11 Future research and recommendations

In shaping the future trajectory of solar PV based IPGS in energy-deprived regions, there are crucial areas demanding attention for improvement and broader implementation. Firstly, there is a need to enhance efficiency and viability by exploring advanced energy storage technologies, including lithium-ion, lead-acid, and emerging options such as flow batteries or advanced supercapacitors. The investigation of diverse solar tracking systems is imperative to determine the most fitting technology for enhancing the efficiency of integrated solar PV power generation systems. Furthermore, an examination of various PV cell technologies is essential to recognize the most appropriate options for integration into hybrid off-grid power generation systems in remote regions. Efforts should also be directed towards enhancing the adaptability of these systems to diverse geographical contexts, effectively addressing energy crises in various regions. Policymakers hold a pivotal role in facilitating the widespread adoption of sustainable energy solutions through supportive regulations.

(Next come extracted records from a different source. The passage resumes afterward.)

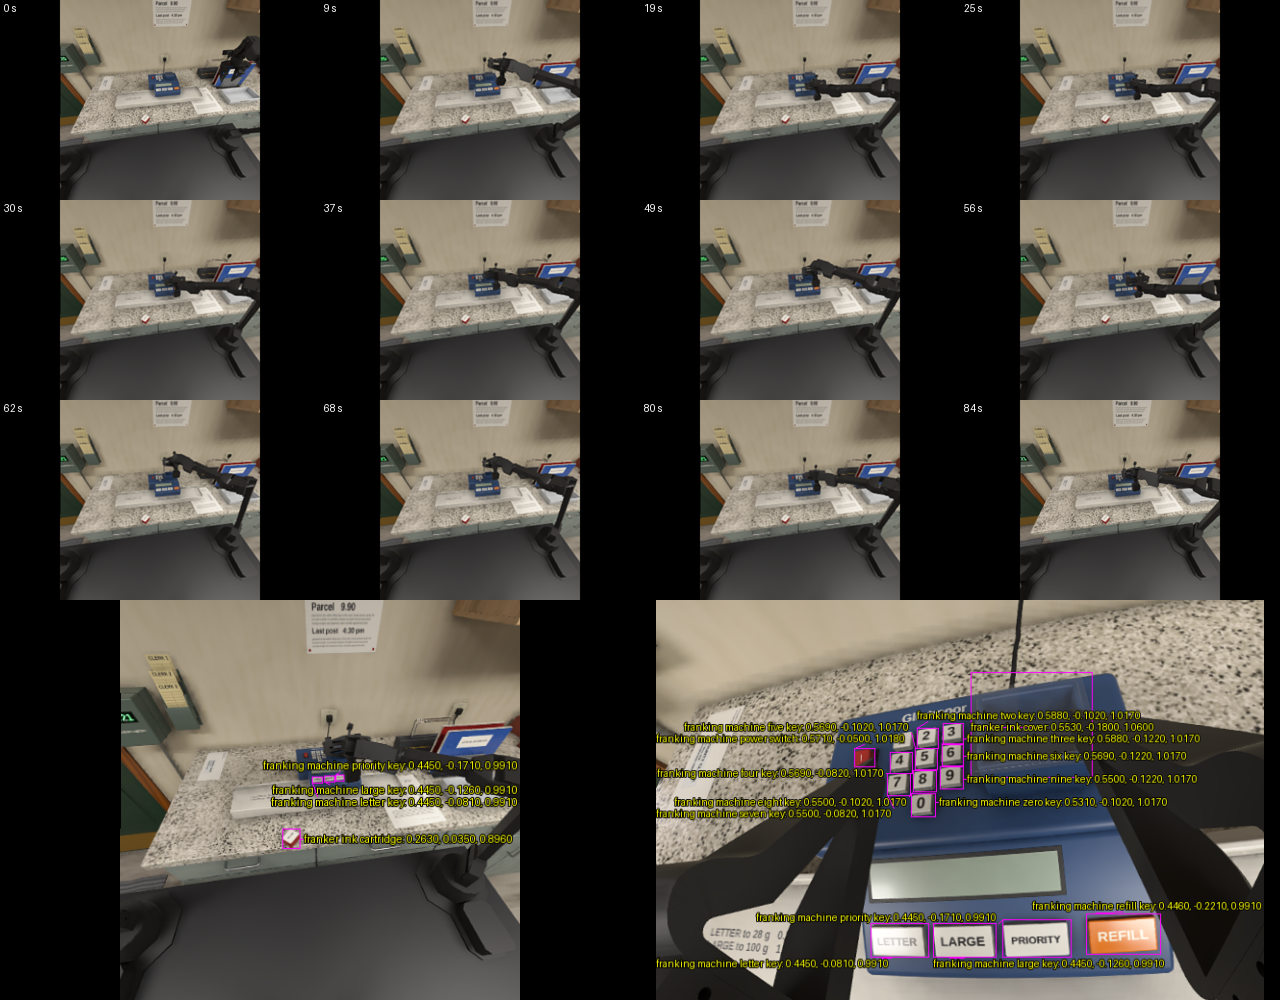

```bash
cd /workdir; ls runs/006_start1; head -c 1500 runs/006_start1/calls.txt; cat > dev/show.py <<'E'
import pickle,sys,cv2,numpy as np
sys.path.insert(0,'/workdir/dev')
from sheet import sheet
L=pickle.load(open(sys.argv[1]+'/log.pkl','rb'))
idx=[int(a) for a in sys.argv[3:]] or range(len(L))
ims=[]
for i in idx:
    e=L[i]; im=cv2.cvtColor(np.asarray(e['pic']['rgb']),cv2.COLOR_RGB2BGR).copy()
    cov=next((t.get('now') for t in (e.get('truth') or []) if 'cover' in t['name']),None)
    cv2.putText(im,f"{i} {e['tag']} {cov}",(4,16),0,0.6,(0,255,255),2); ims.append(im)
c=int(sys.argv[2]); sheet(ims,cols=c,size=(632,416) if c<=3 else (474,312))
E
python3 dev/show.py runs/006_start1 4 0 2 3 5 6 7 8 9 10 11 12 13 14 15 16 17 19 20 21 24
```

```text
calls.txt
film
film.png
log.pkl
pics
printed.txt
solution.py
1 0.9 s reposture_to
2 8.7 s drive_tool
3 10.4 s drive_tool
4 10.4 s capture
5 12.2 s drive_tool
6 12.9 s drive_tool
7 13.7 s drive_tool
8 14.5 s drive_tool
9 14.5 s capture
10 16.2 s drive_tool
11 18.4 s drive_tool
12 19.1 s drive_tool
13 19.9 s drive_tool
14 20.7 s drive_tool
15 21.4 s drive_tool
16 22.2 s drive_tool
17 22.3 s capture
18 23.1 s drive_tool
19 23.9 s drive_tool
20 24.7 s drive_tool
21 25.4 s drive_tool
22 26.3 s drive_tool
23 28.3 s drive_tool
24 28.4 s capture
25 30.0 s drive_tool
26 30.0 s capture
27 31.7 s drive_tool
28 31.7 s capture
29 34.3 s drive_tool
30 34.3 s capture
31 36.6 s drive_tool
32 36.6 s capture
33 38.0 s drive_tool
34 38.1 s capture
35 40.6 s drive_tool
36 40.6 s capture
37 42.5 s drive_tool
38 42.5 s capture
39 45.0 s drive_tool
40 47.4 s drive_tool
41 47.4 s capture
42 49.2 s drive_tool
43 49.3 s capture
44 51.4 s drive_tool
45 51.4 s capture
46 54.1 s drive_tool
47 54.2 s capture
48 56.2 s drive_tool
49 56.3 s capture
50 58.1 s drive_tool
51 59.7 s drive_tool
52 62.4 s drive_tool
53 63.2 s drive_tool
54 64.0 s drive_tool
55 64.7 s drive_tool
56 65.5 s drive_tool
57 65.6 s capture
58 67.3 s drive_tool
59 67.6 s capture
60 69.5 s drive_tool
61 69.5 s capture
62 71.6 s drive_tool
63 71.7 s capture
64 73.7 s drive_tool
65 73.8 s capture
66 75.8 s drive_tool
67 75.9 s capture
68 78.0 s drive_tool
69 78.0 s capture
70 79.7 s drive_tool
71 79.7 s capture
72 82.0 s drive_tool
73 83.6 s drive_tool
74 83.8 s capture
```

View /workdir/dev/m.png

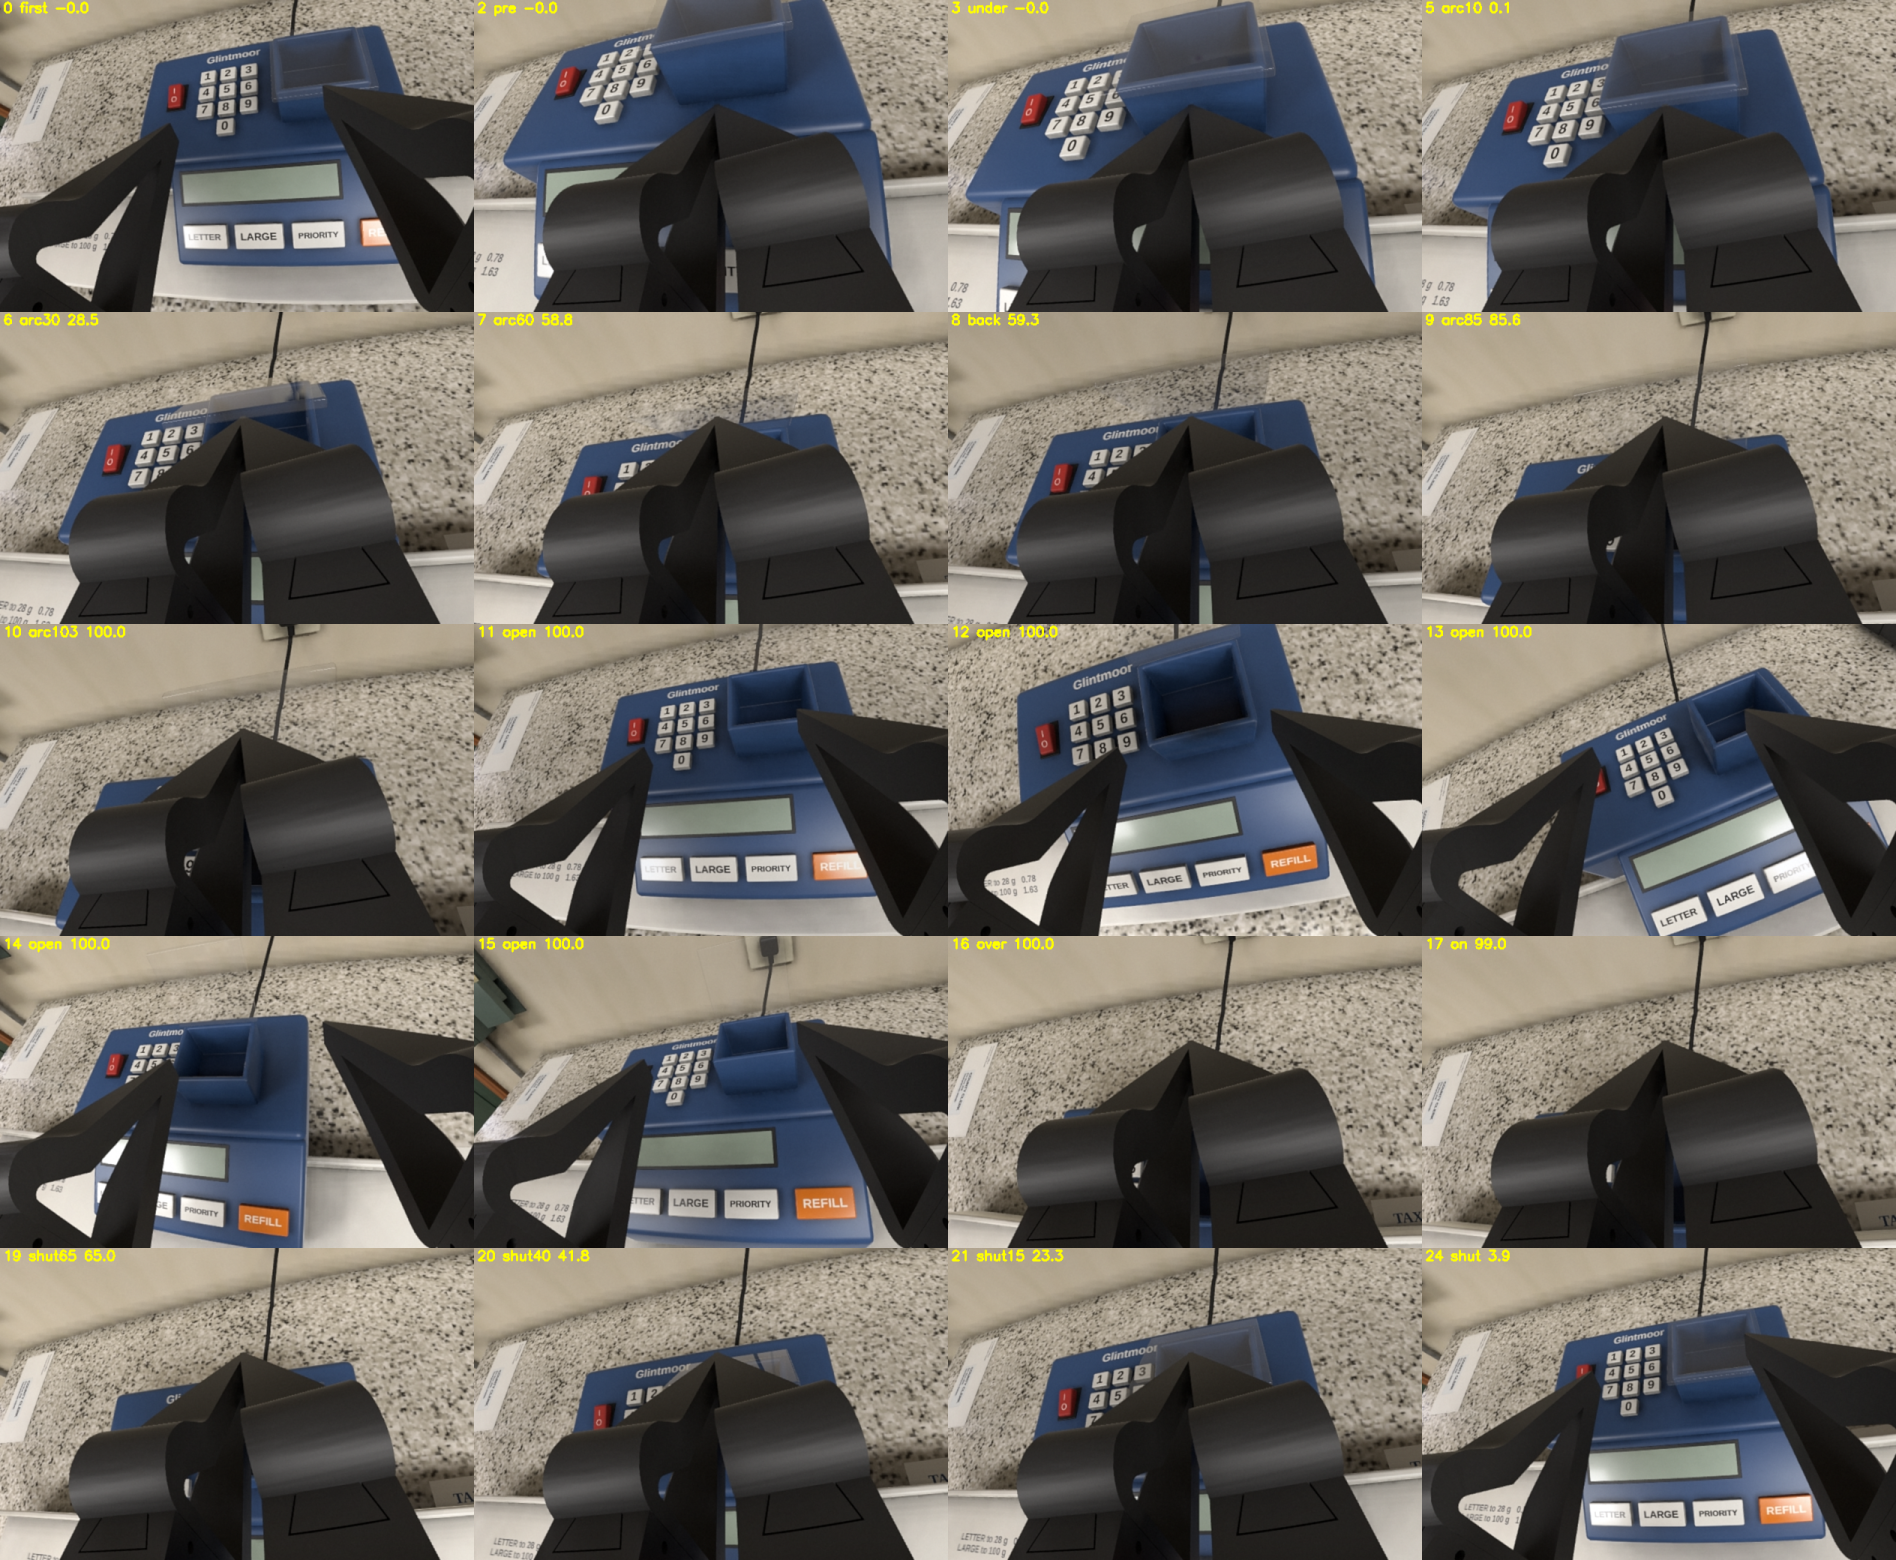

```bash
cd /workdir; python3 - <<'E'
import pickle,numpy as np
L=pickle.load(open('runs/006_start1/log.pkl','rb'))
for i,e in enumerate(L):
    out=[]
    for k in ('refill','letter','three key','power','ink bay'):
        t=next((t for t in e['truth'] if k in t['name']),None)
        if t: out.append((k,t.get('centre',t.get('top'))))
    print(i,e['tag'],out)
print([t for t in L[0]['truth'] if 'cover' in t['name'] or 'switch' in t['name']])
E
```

Moreover, community engagement is paramount, ensuring local communities actively participate in decision-making and planning processes, fostering widespread acceptance and success. The incorporation of these considerations into future research and implementation will undoubtedly contribute to the continuous development and success of PV systems in remote areas, advancing energy solutions and promoting socio-economic development.